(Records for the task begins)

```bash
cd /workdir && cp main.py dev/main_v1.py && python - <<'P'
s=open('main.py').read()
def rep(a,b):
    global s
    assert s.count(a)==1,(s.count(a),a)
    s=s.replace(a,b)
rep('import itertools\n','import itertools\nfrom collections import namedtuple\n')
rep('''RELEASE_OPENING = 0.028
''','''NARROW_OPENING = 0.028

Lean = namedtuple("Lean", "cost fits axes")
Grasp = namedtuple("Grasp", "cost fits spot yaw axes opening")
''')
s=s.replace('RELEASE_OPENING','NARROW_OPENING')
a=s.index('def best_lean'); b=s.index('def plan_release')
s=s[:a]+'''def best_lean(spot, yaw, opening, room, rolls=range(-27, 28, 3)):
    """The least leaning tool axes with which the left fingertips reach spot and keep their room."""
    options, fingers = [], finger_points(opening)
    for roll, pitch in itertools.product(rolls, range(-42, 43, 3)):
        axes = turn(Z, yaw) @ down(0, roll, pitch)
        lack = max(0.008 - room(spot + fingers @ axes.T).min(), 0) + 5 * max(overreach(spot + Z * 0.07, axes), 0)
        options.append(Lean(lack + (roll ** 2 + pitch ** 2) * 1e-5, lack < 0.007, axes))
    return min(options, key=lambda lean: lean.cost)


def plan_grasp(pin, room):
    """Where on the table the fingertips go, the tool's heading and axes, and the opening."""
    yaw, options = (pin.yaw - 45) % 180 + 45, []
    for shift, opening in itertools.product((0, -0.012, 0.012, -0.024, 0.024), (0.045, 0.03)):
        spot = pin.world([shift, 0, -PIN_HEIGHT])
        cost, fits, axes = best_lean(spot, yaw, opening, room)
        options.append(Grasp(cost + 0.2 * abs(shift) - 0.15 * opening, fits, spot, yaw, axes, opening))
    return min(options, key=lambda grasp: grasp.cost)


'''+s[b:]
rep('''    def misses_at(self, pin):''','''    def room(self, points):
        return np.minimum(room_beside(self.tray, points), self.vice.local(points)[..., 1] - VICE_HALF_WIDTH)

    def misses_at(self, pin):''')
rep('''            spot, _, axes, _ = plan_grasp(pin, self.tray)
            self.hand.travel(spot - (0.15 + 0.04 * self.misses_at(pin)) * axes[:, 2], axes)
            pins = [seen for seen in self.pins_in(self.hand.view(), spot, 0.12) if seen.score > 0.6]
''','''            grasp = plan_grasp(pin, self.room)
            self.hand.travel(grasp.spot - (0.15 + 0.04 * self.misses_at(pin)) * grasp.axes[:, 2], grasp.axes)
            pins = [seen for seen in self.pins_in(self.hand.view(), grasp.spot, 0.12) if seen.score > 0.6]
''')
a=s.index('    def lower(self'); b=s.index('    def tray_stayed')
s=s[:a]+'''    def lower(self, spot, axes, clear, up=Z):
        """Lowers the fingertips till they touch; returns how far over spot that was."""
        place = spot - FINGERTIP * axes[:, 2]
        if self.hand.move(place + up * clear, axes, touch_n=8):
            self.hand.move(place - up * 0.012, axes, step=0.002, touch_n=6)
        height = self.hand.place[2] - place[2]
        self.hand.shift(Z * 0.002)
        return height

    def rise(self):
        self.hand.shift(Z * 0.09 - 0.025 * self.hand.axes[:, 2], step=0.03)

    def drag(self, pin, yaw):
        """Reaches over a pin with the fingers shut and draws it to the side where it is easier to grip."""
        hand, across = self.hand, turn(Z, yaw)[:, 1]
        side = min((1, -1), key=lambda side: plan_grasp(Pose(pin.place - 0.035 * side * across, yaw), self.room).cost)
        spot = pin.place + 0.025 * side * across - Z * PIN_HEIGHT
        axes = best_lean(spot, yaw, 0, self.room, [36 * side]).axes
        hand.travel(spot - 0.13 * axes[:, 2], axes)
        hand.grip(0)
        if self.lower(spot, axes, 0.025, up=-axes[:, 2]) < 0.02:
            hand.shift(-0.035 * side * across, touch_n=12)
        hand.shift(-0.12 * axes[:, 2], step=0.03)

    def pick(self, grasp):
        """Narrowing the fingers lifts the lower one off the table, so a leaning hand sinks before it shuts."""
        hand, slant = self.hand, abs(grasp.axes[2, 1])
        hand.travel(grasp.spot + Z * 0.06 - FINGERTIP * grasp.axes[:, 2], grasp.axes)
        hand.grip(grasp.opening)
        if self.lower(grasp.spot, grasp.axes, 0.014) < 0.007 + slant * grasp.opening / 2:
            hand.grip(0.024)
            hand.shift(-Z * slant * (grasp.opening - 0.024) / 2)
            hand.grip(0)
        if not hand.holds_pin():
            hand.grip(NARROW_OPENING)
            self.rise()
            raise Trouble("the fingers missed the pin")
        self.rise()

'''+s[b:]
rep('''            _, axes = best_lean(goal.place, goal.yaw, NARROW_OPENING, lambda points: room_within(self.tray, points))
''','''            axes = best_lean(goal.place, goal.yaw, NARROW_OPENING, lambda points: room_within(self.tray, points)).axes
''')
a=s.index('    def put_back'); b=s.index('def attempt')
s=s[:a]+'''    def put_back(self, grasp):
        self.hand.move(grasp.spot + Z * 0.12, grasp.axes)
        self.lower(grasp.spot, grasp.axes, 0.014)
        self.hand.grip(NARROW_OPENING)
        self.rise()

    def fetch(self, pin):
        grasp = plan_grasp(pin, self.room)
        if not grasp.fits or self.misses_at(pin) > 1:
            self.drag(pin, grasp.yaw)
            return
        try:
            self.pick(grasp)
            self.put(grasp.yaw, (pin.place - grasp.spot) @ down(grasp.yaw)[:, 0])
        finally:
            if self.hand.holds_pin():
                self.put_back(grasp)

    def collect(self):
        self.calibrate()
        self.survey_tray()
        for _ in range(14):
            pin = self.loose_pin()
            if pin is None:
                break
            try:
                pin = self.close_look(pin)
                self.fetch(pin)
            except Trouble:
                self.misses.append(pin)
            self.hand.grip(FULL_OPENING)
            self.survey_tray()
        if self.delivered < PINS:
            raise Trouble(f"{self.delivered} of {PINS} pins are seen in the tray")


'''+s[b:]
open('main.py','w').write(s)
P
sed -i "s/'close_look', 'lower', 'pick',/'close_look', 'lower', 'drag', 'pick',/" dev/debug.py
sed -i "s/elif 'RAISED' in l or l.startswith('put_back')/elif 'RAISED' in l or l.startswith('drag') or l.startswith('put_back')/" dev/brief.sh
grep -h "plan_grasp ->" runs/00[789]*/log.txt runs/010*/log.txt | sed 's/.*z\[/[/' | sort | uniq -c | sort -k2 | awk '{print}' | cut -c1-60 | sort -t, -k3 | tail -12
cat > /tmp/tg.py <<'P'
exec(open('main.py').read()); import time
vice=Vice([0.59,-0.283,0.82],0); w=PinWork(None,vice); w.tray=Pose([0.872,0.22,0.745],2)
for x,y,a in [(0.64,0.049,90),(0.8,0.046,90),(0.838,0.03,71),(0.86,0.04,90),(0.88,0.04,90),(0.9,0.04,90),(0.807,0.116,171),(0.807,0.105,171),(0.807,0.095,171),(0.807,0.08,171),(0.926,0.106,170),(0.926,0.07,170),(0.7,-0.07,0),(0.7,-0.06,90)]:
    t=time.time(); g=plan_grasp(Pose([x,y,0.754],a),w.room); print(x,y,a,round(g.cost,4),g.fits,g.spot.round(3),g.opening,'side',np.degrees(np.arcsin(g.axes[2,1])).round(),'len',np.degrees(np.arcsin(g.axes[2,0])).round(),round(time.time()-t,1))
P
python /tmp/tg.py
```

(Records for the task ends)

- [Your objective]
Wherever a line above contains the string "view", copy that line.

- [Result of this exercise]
            pins = [seen for seen in self.pins_in(self.hand.view(), spot, 0.12) if seen.score > 0.6]
            pins = [seen for seen in self.pins_in(self.hand.view(), grasp.spot, 0.12) if seen.score > 0.6]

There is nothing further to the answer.